And literally sometimes the head of engineering doesn't even ever enter the room, and talk about anything. It's just because most of Silicon Valley actually does not understand engineering. Traditionally speaking, you would have 95% of Silicon Valley understands everything else, but engineering and engineering is this unfortunate thing that has to exist to get the product to market and then in customer's hands. So one, I think that's definitely true. Two, I also think that engineering leaders, there, there's very few examples of people who do X, Y, Z well, and then when we do hear about it, we'll try to cargo cult those things. And we try to cargo cult them from the worst possible examples.
Google does something because of their scale. So we're gonna cargo cult what Google does, like no, you are a 10 person startup, you shouldn't do that. Or [00:13:00] you're a thousand person startup, you still can't do it. Oh, even most large Airbnbs of the world shouldn't be doing what Google is doing. And then we have the exact opposite, which is celebrity developers say something. So therefore it becomes rule. David Heinemeier Hansson says something, therefore that is now the rule. David Heinemeier runs a consulting company effectively, that's what he does. He- everything he says is through a lens of his own personal brand and this tiny little consulting company. It doesn't apply to your fast growth startup with 300 engineers who, who hit scale that, they'll never see.
We get both of those extremes. So you get the cargo cult from the culture because you think it'll make you successful. And that's actually top down pressure typically from the board or from a CEO. And then you get the celebrity endorsement ones from the celebrity engineers themselves. And that's usually internal from the engineering team saying, "this person did this or this, this, this small team that we really appreciate did this."
Eiso: I like that you're touching upon the, the celebrity developer [00:14:00] and, and often these days paid and weaponized as developer advocate, right? In, in all honesty, I think a very direct way of saying it, but it's, you know, you are a database company and you want everyone to use your database. What do you do? You look for the person with the biggest amount of Twitter followers, you offer them one hell of a compensation package to next day be saying you are the best graph database on the market, or you're the best X.
Jason: Kubernetes is a thing now. Right? We've talked about this in the past.
Eiso: Yeah. It's, it's exactly that. And, and it really is at the end of the day, if, if we look at how, how, you know these technologies and, and also practices get there, is because at the end of the day, money runs the world and people figured out very quickly that no matter if it's an influencer on Instagram for fashion, engineering doesn't operate that differently.
It really doesn't, not at all.
And the th- yeah.
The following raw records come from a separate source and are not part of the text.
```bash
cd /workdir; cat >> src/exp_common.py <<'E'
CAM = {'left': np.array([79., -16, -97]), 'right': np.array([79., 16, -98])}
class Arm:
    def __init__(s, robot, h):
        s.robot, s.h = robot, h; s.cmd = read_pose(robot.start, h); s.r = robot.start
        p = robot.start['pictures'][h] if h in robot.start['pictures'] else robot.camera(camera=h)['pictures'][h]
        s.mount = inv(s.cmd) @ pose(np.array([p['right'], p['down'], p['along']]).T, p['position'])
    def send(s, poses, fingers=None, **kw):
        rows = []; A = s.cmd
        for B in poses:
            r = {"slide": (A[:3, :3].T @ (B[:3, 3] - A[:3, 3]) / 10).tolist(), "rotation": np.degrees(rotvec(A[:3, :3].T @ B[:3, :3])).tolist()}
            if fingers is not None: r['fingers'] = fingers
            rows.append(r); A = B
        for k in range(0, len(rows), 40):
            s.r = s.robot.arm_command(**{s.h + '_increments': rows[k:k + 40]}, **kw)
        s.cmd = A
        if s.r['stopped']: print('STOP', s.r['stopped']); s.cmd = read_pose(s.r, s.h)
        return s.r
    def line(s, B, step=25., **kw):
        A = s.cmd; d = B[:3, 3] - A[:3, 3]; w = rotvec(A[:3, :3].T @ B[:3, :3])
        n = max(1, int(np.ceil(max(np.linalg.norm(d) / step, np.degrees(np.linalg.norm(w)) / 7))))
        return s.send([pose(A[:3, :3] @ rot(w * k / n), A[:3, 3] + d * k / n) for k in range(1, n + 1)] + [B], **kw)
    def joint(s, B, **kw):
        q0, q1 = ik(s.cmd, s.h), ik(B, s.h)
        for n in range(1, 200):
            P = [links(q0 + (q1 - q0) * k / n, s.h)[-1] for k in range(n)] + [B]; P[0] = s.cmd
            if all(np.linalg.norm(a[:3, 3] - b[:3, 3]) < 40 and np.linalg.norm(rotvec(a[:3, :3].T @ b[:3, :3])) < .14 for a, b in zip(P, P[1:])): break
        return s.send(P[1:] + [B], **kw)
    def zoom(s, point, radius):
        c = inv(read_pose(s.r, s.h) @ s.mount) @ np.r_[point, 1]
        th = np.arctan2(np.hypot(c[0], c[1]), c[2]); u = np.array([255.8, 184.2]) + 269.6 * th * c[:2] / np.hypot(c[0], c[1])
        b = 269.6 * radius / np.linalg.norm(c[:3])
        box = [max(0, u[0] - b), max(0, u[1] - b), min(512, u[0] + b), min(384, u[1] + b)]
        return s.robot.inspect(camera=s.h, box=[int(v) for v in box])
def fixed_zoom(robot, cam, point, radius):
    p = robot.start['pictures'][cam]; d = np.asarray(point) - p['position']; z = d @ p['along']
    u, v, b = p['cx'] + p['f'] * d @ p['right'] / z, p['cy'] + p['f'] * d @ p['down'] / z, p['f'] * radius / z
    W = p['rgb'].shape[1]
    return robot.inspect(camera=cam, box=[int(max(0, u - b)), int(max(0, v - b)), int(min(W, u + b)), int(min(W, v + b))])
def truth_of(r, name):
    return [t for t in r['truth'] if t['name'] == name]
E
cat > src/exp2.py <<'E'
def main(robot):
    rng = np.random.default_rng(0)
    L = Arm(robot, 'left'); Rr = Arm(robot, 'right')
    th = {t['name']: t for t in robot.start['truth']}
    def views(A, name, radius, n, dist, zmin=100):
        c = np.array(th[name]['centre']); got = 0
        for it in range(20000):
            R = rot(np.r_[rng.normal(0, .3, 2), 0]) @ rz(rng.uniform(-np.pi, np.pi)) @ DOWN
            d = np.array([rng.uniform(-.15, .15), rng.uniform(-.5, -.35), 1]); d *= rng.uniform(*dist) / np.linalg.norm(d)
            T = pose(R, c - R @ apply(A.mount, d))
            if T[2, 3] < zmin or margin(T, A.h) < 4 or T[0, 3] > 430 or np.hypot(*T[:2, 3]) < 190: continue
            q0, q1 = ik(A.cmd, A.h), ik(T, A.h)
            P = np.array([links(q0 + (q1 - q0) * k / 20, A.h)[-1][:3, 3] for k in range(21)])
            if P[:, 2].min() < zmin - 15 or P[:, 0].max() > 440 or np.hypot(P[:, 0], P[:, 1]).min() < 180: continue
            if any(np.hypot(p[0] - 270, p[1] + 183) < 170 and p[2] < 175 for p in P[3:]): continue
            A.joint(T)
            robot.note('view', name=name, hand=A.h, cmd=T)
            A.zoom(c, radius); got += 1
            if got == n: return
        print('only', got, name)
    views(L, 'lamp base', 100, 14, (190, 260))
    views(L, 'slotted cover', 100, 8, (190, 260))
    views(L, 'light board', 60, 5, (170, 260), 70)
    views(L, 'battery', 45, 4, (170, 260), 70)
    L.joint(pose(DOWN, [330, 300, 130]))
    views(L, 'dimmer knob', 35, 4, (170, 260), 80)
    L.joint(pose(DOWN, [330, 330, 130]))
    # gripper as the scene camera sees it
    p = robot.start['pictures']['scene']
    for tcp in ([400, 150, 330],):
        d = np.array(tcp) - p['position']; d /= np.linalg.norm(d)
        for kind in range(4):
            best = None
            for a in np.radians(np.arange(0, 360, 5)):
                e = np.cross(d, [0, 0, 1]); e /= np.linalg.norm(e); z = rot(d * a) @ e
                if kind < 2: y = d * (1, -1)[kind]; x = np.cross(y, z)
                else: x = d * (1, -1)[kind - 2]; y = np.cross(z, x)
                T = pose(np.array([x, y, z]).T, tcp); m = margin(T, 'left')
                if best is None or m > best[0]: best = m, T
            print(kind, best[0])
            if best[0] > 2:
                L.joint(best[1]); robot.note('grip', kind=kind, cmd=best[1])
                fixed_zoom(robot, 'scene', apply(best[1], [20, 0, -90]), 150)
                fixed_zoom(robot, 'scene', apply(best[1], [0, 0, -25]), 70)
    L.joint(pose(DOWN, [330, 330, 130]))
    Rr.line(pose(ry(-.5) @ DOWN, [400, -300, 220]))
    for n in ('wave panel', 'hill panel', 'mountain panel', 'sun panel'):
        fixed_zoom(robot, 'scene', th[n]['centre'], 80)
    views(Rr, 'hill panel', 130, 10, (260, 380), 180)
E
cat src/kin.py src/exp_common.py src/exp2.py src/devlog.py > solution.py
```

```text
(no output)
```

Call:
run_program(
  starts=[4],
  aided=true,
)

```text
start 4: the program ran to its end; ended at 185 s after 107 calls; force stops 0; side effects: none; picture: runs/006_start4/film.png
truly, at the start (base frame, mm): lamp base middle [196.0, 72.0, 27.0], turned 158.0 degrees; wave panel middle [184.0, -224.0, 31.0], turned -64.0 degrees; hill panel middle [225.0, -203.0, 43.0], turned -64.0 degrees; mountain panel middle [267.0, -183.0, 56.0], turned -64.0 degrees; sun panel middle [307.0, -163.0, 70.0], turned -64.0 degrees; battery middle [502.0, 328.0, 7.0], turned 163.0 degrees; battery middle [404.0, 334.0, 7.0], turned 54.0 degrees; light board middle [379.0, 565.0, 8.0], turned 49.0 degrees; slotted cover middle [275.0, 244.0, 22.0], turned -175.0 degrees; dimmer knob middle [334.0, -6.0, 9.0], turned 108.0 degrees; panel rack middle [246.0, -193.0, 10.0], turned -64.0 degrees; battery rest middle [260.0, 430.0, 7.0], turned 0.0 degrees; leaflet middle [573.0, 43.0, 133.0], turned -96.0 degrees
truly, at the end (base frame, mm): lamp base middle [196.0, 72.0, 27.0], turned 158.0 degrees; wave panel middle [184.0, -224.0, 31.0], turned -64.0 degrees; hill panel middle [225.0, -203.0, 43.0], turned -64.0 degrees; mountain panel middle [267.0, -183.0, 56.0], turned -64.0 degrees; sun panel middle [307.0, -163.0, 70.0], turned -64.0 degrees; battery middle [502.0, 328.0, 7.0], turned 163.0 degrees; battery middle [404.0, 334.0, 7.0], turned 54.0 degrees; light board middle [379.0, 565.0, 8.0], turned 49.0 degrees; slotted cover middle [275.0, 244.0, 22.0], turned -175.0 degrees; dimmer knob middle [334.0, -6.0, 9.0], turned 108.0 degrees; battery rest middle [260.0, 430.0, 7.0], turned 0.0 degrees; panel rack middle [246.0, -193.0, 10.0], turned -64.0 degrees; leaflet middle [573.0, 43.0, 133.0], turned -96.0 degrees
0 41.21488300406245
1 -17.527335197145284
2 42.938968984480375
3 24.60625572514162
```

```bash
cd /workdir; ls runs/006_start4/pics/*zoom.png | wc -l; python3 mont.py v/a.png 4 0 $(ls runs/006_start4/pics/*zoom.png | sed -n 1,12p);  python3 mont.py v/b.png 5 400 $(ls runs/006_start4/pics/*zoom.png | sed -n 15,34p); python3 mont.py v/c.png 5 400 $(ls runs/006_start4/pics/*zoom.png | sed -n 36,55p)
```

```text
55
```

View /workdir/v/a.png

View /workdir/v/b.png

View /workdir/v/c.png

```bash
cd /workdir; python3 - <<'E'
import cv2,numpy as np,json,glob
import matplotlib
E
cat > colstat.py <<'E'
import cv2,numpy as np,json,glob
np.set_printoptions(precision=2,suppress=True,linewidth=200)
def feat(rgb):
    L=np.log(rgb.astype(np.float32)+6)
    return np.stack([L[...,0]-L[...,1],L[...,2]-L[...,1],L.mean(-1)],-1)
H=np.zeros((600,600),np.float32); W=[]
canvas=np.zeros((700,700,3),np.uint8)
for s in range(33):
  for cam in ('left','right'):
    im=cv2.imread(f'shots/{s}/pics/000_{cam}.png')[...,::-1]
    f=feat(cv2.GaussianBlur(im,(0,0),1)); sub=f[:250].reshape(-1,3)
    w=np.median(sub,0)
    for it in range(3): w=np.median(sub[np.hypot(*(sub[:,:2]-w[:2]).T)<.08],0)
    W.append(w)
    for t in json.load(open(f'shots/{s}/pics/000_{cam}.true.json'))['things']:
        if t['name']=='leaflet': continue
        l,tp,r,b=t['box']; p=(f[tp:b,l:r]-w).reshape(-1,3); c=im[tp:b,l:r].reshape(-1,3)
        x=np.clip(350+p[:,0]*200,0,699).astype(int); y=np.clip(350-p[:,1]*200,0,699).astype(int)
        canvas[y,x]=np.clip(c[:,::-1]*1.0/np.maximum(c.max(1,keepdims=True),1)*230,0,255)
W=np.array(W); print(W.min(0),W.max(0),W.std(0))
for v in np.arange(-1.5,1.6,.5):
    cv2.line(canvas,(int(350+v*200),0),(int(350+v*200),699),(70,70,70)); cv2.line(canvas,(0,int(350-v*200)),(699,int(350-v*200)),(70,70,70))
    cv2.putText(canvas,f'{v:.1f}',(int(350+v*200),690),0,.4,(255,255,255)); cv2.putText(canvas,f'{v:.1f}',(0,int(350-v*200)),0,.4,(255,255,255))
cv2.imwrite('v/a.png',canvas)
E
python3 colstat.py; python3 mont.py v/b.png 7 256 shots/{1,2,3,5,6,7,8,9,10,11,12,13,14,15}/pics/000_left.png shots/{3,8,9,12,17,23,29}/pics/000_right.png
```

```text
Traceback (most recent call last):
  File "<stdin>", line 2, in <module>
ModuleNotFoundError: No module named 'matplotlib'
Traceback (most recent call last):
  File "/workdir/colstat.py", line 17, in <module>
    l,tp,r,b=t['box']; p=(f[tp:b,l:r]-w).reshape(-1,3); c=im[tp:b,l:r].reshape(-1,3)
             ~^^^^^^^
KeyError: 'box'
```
Yeah, the thing though is that I think if you ask anybody who is looking at, and I have to admit, I haven't had social media [00:15:00] outside of Twitter for, for over decade, so I'm probably making wrong analogies here, but I'm pretty sure if anybody's opening up a, you know, a profile on Instagram with someone who's holding up a bottle of water or assume or so that their branding, there's an understanding of, "hey, this person is sponsoring something, they're market- they're putting their brand behind it."
But I feel like in our field, we're not even questioning it. We're automatically assuming like, "hey, this incredible developer or this incredible person who has this like large audience is selling us the, the best thing, is selling us the thing that actually is the best to solve my needs." And I by the way, do not want to at all criticize developer advocates, because I do have an incredible role as well in bringing knowledge back to companies and to the community. But I'm, I'm just kind of trying to put a critical lens on the fact of like, are we aware of the things that we're cargo culting, often we're cargo culting because there, there's some motive behind it.
Jason: Well, I think it's, it's... So it's not about developer advocates to me. This is about that we don't tend to start with the end in mind. Half the [00:16:00] time we don't ask the right questions. We don't, we're, we're sitting there looking for solutions to problems, problems that we think we have as opposed to problems that we've deeply researched that we have.
Let's go back to a different topic. What should every engineering organization, what should every company do when they're five people? You know well they should be using Ruby or Python or some other, you know, decently batteries included language, running on Heroku or the equivalent, stored in GitHub and deployed that way, like literally full stop, unless you're an- infrastructure company, but we don't do that because we start to analyze which programming language should I use. What's the fastest one? Let's go to hacker news and get involved in all these threads. Let's go, let's go look at the performance charts for various frameworks and languages to see which ones are, have most throughput, blah, blah, blah. Let's start analyzing every single step of the way. That gets us away from the customer and it gets away from the problems we're trying to solve. It . Gets blah, blah, blah. [00:17:00] We do that all the time.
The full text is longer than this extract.